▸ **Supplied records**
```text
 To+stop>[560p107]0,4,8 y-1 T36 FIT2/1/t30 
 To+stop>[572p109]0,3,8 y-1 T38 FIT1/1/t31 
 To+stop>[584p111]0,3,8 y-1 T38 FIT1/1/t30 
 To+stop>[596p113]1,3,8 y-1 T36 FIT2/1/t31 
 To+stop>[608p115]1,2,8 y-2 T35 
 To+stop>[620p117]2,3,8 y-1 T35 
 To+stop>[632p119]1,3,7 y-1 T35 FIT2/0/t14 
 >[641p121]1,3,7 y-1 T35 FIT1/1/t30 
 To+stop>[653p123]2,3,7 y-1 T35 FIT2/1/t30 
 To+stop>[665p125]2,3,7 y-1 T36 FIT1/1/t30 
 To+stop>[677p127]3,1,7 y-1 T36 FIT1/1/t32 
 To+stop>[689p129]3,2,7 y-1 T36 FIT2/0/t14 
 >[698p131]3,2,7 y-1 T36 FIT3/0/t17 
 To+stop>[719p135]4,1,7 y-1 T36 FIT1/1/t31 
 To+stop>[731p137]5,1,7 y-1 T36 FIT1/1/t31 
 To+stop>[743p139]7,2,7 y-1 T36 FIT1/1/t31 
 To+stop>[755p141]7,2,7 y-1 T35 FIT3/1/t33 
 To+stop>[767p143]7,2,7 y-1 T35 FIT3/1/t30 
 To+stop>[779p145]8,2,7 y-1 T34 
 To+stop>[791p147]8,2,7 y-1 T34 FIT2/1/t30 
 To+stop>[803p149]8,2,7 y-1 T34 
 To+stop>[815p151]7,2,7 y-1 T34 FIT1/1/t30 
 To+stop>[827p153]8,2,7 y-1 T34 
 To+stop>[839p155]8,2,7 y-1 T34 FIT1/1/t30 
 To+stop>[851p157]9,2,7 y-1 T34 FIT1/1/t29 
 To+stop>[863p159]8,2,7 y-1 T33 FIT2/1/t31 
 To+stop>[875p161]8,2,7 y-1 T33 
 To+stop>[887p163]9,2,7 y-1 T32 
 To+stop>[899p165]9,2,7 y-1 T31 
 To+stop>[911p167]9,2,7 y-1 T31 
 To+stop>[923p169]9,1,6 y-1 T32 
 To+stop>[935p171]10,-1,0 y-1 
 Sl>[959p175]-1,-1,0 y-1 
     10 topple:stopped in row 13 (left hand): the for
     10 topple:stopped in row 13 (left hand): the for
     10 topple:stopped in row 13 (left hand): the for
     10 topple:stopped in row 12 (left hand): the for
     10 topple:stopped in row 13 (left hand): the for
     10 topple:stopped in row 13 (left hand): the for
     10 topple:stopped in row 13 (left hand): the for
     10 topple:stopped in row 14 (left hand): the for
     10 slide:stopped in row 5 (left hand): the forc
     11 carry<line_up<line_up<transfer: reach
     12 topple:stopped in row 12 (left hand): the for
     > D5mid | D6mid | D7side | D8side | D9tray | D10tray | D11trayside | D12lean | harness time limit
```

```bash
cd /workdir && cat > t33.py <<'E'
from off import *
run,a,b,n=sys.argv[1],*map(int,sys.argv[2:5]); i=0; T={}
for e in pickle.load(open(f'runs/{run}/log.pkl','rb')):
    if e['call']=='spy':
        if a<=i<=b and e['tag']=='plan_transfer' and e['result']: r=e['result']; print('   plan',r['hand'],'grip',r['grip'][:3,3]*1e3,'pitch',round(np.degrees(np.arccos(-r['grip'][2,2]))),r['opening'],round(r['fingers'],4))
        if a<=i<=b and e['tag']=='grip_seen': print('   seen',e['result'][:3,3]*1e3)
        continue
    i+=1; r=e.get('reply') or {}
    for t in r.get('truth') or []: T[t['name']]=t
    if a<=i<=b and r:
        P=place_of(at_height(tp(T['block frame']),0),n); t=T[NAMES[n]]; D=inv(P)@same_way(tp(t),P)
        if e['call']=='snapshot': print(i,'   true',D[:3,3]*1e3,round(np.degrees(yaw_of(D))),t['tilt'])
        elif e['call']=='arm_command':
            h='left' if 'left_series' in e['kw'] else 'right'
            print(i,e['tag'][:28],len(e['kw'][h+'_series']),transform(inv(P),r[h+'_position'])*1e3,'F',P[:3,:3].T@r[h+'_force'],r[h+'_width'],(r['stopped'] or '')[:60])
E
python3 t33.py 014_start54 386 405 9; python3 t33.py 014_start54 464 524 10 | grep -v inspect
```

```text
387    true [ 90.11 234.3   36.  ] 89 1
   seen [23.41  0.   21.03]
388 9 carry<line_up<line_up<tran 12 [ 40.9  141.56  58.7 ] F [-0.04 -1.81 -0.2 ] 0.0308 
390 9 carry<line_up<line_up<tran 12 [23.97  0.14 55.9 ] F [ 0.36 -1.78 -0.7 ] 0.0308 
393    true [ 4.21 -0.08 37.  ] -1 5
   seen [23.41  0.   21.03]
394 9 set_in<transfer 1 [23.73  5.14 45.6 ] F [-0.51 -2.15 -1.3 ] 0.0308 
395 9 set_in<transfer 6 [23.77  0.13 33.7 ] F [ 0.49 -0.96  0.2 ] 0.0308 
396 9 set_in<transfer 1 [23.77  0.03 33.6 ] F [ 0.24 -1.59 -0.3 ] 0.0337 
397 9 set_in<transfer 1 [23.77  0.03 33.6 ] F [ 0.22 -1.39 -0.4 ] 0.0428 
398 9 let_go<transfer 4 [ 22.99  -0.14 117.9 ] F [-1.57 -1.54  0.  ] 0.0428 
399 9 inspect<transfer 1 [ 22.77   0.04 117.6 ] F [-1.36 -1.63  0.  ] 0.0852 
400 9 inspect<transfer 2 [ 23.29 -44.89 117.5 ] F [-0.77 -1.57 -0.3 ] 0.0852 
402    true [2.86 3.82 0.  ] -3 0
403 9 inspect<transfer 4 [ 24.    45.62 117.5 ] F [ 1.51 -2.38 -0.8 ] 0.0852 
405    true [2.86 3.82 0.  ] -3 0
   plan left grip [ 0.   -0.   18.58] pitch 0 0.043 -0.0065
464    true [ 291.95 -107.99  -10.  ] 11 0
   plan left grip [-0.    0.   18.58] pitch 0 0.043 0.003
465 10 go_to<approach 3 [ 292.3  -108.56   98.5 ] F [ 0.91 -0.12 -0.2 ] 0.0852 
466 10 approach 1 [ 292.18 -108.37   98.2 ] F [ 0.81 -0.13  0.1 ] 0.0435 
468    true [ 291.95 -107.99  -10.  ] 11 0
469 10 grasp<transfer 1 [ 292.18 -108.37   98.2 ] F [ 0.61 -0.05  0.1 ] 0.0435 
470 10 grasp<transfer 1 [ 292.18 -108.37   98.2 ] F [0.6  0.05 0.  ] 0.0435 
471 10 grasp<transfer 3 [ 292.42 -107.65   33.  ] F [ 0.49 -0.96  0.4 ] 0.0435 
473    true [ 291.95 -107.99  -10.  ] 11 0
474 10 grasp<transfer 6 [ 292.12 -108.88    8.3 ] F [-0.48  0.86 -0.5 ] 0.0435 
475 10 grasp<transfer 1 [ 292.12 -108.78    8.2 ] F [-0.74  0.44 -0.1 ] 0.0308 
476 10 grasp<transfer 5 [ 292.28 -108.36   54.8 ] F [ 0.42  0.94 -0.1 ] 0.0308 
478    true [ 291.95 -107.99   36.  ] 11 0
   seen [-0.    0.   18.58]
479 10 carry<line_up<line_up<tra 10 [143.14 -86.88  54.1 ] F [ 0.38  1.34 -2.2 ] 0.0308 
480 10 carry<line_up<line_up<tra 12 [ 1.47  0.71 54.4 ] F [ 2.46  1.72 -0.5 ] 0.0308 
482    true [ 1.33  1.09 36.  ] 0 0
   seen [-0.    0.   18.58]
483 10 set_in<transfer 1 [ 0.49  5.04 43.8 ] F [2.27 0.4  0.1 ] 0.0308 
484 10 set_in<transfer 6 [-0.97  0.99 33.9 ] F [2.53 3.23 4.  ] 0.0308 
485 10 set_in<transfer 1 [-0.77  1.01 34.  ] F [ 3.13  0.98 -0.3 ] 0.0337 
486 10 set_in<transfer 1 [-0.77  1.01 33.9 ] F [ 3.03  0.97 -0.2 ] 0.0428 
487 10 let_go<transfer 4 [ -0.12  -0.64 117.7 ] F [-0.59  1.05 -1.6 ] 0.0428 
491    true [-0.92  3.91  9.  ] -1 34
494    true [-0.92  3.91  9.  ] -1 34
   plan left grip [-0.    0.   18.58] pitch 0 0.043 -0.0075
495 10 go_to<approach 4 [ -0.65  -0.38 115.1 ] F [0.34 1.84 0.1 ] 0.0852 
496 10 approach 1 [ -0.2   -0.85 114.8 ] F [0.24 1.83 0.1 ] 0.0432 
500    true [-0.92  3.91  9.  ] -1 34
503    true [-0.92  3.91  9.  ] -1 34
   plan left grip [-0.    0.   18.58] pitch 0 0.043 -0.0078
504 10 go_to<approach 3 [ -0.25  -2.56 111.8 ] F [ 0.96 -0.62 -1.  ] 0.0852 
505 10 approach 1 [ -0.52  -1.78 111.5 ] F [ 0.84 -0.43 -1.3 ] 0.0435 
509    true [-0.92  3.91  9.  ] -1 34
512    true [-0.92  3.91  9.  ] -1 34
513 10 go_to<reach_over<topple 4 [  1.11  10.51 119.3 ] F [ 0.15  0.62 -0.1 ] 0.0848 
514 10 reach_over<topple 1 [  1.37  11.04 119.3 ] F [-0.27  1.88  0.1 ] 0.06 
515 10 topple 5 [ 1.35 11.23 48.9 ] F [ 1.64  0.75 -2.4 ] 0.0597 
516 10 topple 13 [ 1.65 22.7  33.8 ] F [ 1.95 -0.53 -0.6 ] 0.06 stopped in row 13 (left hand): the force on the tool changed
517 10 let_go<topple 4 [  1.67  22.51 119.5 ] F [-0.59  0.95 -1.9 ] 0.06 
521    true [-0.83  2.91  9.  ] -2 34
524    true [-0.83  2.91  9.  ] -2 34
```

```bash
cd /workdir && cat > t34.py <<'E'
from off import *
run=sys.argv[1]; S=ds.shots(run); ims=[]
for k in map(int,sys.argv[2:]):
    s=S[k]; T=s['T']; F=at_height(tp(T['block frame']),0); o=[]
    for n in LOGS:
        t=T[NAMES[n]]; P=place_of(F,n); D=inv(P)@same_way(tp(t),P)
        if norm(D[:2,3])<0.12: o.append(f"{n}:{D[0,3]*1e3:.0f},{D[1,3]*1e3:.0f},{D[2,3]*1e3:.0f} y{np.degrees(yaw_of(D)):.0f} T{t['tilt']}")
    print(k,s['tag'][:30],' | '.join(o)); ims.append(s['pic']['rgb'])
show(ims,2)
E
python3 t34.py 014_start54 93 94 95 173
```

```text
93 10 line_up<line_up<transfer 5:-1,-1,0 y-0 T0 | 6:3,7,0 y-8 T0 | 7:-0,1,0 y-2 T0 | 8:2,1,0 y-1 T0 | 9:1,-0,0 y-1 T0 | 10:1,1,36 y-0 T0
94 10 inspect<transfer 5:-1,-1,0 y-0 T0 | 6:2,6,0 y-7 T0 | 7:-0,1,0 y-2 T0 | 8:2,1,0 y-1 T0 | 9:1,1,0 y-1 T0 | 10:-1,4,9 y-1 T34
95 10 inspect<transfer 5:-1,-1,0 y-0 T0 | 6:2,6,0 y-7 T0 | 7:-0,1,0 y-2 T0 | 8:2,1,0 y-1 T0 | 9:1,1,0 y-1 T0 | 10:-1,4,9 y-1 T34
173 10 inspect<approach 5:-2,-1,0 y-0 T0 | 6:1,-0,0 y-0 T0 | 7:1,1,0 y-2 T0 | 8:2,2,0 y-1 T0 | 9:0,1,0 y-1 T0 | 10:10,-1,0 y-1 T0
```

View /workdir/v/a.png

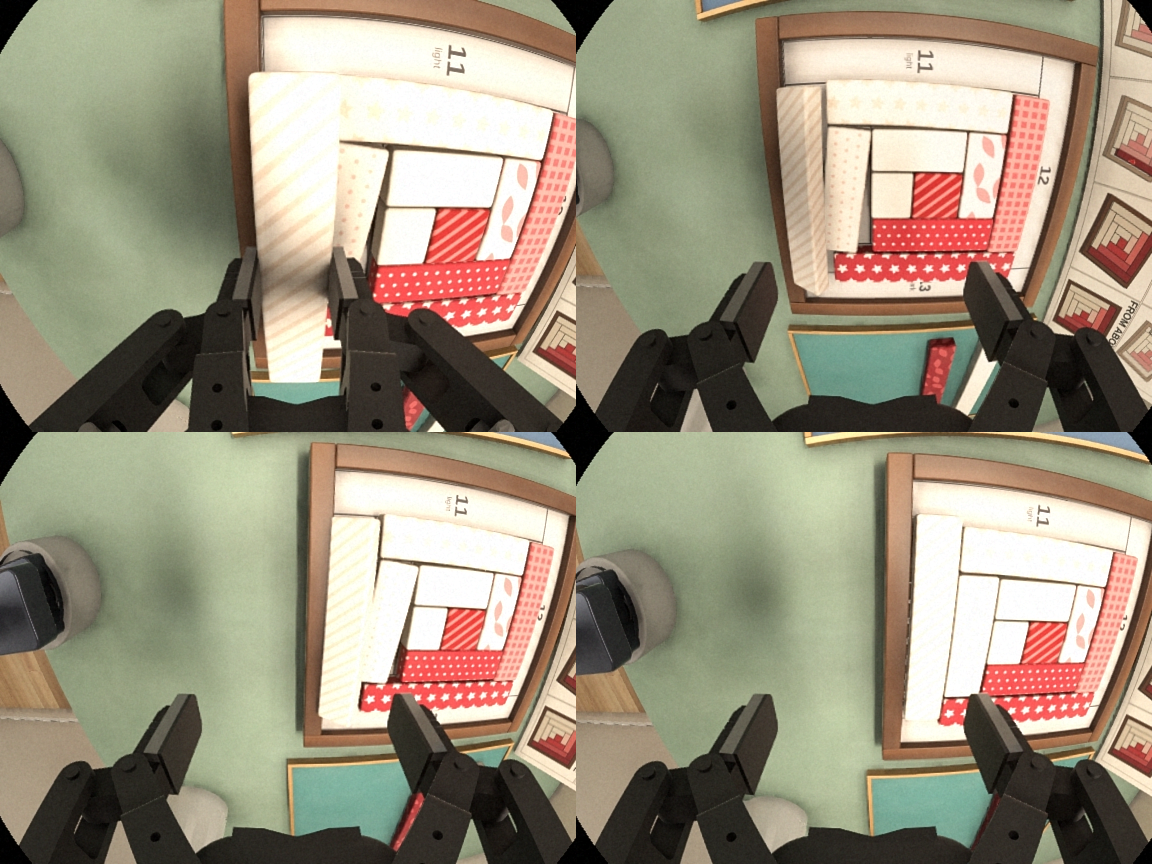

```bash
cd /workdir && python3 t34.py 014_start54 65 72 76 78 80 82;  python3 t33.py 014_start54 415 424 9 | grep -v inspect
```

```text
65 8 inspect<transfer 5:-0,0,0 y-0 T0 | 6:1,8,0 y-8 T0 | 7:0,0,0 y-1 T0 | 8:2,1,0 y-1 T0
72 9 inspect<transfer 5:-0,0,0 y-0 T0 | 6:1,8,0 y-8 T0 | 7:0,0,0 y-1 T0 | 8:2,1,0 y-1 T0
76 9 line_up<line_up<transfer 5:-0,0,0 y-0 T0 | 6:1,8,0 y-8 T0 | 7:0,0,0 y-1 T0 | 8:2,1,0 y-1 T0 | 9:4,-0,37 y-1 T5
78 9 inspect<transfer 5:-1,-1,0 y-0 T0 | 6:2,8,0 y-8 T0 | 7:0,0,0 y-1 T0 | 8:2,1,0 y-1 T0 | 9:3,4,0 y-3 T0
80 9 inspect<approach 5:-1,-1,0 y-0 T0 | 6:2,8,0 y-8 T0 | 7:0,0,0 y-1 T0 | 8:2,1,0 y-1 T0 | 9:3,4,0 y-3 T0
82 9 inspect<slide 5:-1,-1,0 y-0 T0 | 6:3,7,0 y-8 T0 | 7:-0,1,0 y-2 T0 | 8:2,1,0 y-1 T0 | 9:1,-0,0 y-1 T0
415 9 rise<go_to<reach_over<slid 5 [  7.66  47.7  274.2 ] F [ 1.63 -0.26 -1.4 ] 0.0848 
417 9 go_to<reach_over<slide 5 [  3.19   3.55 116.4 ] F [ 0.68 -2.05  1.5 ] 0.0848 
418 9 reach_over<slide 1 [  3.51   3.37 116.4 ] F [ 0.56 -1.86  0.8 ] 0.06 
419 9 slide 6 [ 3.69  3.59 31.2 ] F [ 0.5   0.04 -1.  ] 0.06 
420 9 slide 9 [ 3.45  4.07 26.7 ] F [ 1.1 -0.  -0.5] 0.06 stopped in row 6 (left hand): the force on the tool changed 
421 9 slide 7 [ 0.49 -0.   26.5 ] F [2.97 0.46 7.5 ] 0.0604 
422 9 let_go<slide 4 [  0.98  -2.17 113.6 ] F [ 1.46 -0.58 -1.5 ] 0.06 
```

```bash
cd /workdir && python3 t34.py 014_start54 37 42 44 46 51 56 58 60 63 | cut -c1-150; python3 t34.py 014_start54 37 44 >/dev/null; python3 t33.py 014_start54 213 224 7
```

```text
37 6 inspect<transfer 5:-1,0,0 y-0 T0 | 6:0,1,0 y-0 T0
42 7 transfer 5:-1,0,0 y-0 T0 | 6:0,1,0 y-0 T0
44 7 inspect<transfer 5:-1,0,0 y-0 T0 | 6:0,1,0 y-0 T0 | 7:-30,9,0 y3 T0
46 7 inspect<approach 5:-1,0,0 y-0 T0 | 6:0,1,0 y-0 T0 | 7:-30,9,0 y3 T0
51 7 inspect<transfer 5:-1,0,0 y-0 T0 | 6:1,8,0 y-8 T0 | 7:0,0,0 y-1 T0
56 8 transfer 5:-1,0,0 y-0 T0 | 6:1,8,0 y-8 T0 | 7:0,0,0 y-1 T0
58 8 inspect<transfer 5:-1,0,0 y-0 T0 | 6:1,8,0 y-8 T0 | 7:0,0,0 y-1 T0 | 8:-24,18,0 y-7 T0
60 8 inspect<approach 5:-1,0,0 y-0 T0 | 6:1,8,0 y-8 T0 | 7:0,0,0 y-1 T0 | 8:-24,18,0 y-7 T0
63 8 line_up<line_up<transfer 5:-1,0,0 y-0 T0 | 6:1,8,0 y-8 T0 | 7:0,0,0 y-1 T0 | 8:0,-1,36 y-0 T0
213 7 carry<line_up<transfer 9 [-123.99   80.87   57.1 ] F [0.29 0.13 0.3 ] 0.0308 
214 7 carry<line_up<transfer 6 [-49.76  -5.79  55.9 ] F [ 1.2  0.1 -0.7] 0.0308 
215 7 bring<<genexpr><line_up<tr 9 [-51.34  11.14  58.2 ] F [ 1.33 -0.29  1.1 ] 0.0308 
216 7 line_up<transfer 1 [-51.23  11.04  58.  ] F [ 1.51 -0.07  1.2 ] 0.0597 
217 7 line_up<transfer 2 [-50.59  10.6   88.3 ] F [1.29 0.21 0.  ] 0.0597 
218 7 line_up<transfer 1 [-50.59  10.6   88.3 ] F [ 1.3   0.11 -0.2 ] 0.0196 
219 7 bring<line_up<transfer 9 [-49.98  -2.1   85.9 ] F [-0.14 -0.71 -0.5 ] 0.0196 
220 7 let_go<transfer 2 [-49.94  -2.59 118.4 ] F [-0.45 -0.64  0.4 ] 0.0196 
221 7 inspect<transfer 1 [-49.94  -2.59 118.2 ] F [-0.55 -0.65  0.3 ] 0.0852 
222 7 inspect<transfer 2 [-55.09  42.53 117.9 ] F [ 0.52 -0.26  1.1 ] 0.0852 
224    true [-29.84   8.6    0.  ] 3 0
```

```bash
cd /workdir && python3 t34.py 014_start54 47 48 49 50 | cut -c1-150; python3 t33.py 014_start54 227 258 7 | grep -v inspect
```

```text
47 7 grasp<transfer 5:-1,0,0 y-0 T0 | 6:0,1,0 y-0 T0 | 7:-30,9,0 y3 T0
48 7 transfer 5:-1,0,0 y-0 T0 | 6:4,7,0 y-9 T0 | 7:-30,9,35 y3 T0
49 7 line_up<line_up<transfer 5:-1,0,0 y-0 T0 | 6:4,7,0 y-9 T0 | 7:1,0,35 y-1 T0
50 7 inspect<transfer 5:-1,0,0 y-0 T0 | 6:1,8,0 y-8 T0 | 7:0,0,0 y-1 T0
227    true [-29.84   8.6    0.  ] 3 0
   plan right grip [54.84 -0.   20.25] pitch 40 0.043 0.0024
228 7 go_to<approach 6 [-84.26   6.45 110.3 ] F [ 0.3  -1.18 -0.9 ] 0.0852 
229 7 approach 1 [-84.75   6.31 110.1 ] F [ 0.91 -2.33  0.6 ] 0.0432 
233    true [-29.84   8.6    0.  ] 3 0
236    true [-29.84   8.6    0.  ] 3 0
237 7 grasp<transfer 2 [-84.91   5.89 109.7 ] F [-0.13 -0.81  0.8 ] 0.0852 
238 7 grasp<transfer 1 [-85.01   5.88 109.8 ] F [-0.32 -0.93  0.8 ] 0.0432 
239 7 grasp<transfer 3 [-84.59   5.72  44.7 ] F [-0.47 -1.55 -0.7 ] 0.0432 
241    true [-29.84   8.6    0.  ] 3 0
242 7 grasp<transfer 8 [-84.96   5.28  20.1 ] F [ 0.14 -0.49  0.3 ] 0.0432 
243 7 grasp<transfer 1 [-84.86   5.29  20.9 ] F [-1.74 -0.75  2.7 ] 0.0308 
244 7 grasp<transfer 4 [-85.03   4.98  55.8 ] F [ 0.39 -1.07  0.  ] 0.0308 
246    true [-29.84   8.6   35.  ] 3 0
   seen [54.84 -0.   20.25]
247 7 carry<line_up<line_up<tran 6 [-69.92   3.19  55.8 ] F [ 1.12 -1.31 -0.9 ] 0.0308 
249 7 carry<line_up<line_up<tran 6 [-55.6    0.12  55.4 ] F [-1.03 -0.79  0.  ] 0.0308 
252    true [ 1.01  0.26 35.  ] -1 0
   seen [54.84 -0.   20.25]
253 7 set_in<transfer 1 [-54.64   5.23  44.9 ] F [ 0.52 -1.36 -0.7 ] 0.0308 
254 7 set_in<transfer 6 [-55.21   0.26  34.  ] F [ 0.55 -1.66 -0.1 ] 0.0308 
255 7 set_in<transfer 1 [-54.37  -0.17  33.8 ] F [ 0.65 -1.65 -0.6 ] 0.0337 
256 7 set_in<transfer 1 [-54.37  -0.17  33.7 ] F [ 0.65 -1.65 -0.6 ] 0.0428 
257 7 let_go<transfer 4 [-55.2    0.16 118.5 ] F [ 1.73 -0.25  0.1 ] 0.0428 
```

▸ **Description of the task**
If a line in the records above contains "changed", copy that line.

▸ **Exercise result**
516 10 topple 13 [ 1.65 22.7  33.8 ] F [ 1.95 -0.53 -0.6 ] 0.06 stopped in row 13 (left hand): the force on the tool changed
420 9 slide 9 [ 3.45  4.07 26.7 ] F [ 1.1 -0.  -0.5] 0.06 stopped in row 6 (left hand): the force on the tool changed 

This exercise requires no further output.